LOCAÇÃO IMOBILIÁRIA
Cláusula de renúncia às benfeitorias não se estende às acessões

Foto: Marcelo Casal Jr/Agência Brasil

​Para a Terceira Turma do Superior Tribunal de Justiça (STJ), a cláusula de contrato de locação imobiliária que prevê renúncia à indenização por benfeitorias e adaptações não pode ser estendida à hipótese de acessão (aquisição do direito de propriedade sobre os acréscimos feitos no imóvel).

A partir desse entendimento, o colegiado restabeleceu a sentença que reconheceu o direito de um empresário a ser ressarcido depois de construir uma academia em propriedade alugada, mas não conseguir viabilizar o negócio por falta de regularização, que dependia da locadora. O valor do ressarcimento: R$ 1,1 milhão.

‘‘A obra realizada pelo locatário configurou uma acessão – e não uma mera benfeitoria, até porque o valor por ele investido no imóvel alcançou um montante elevado, que supera o senso comum para uma simples adaptação do bem para suas atividades’’, avaliou o relator do caso na Terceira Turma, ministro Marco Aurélio Bellizze.

Ação apontou enriquecimento sem causa da proprietária

Ministro Marco Aurélio Bellizze foi o relator
Foto: Sergio Amaral/STJ

Sem poder iniciar as atividades da academia, o empresário parou de pagar os aluguéis até que a situação do imóvel fosse regularizada, mas se viu obrigado a deixar o local devido à ação de despejo movida pela proprietária. Posteriormente, o imóvel foi alugado para outra pessoa, que fez uso de toda a estrutura construída.

Por essa razão, o antigo locatário ajuizou ação, alegando enriquecimento sem causa da dona do imóvel e pedindo indenização por danos materiais.

O juízo de primeiro grau acolheu o pedido, mas a decisão foi reformada pelo Tribunal de Justiça de São Paulo (TJSP). A corte entendeu que a cláusula de renúncia ao direito de indenização estabelecida no contrato de locação abrangeria não só as benfeitorias, mas todas as alterações feitas no imóvel. Nessa situação, estaria incluída a construção (acessão) feita para adequar o local à atividade que o locatário pretendia desenvolver.

Benfeitoria e acessão não podem ser tratadas da mesma forma

O ministro Bellizze apontou que a existência de uma nova construção no imóvel ficou claramente demonstrada no processo, havendo divergência entre as instâncias ordinárias quanto ao alcance da cláusula de renúncia a indenizações.

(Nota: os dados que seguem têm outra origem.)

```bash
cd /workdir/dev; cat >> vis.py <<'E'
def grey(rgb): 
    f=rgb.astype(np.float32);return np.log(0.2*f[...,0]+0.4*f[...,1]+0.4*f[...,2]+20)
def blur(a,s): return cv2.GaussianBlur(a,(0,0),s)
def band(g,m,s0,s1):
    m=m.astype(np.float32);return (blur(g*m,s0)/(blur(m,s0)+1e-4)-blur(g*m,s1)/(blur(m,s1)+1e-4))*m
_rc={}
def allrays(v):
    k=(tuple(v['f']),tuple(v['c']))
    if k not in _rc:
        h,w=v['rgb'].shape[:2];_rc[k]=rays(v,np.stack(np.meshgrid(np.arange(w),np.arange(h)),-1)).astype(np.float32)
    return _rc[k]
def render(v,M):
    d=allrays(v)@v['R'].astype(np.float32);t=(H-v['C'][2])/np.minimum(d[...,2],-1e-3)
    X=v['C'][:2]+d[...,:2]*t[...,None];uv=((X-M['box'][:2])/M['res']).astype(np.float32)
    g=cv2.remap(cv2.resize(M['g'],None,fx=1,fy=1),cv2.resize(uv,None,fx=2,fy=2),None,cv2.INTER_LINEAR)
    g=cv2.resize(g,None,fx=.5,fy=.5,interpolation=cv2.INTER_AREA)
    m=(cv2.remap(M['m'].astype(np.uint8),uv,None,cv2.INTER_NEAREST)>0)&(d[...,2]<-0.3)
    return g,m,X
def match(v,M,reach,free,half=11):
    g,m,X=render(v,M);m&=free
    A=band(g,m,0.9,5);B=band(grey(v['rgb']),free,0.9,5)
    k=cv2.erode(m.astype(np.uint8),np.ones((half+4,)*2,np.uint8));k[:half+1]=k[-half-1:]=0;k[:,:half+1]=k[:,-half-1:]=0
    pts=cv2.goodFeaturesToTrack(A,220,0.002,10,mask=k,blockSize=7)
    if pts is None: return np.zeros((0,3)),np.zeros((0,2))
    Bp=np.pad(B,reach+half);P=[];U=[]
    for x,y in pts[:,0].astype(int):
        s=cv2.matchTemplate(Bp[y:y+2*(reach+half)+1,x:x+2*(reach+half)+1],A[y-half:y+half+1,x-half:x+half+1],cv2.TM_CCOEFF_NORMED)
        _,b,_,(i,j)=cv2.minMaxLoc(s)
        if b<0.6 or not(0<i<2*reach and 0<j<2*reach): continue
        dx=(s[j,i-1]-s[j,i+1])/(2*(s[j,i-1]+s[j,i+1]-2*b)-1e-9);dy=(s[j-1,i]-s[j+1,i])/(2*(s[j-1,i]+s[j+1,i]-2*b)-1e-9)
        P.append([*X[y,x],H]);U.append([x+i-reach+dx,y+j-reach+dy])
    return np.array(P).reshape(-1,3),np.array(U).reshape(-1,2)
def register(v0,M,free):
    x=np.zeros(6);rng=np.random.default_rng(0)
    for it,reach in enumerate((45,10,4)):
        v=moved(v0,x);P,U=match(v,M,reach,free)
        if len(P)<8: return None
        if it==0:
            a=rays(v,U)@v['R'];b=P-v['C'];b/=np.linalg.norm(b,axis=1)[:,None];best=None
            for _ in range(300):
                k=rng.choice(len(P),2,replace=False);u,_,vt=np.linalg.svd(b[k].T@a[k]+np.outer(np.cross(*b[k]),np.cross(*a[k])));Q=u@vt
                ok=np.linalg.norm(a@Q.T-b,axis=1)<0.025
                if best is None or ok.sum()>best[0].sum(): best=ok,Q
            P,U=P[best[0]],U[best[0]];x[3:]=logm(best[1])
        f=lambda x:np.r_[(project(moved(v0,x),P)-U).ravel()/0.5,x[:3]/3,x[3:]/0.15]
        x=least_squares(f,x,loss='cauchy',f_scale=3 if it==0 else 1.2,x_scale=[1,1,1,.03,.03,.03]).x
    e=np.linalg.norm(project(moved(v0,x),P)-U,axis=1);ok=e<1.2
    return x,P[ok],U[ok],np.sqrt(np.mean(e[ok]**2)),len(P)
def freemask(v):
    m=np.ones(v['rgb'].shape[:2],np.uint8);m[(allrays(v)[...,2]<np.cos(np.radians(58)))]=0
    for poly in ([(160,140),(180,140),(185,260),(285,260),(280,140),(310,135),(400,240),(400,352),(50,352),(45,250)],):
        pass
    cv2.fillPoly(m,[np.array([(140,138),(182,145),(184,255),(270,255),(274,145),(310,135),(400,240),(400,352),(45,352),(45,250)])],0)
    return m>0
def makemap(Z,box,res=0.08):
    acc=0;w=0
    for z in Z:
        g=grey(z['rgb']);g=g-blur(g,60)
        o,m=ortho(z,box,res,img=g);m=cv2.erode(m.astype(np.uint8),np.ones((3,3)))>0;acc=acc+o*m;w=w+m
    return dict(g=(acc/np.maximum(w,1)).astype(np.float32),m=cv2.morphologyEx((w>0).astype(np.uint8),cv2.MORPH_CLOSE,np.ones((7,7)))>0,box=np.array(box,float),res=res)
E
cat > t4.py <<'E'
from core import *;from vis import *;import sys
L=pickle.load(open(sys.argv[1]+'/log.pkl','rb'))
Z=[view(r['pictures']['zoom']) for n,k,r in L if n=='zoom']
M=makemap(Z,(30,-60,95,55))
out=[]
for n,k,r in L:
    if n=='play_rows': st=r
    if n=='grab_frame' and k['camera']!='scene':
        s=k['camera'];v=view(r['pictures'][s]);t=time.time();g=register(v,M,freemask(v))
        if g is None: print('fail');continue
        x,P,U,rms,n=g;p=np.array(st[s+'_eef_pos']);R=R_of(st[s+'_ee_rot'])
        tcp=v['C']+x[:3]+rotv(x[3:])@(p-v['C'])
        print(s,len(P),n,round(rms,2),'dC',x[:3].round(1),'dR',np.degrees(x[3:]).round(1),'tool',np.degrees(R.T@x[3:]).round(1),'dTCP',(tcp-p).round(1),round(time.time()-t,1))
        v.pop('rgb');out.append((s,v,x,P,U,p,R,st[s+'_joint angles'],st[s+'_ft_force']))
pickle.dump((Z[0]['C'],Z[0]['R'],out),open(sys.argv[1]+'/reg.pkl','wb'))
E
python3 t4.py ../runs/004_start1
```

Segundo o relator, é preciso diferenciar os conceitos de benfeitoria e acessão, institutos que não podem ser tratados da mesma forma: a primeira é uma melhoria de natureza acessória realizada em coisa já existente, enquanto a acessão é a aquisição da propriedade de acréscimos, nas formas previstas no artigo 1.248 do Código Civil (CC).

‘‘Por isso, mostra-se inviável estender a previsão contratual de renúncia à indenização por benfeitoria também à acessão, notadamente porque o artigo 114 do CC determina que os negócios jurídicos benéficos e a renúncia interpretam-se estritamente’’, observou Bellizze.

Código Civil prevê indenização para locatário que age de boa-fé

O magistrado ressaltou ainda que o locatário não pôde explorar a academia por falta de alvará de funcionamento, o qual não foi obtido devido ao desinteresse da proprietária do imóvel. ‘‘Ou seja, o locatário foi impedido de iniciar suas atividades em decorrência de ato da locadora’’, disse, lembrando que, segundo o artigo 1.255 do Código Civil, quem edifica em terreno alheio perde a construção para o proprietário, mas tem direito à indenização se agiu de boa-fé.

‘‘O locatário procedeu de boa-fé, inclusive mediante autorização da locadora, para a realização das obras, podendo-se cogitar a má-fé da proprietária, consoante presunção do artigo 1.256, parágrafo único, do CC, já que a construção se deu com o seu conhecimento e sem impugnação de sua parte’’, concluiu o relator ao dar provimento ao recurso especial. Com informações da Assessoria de Imprensa do STJ.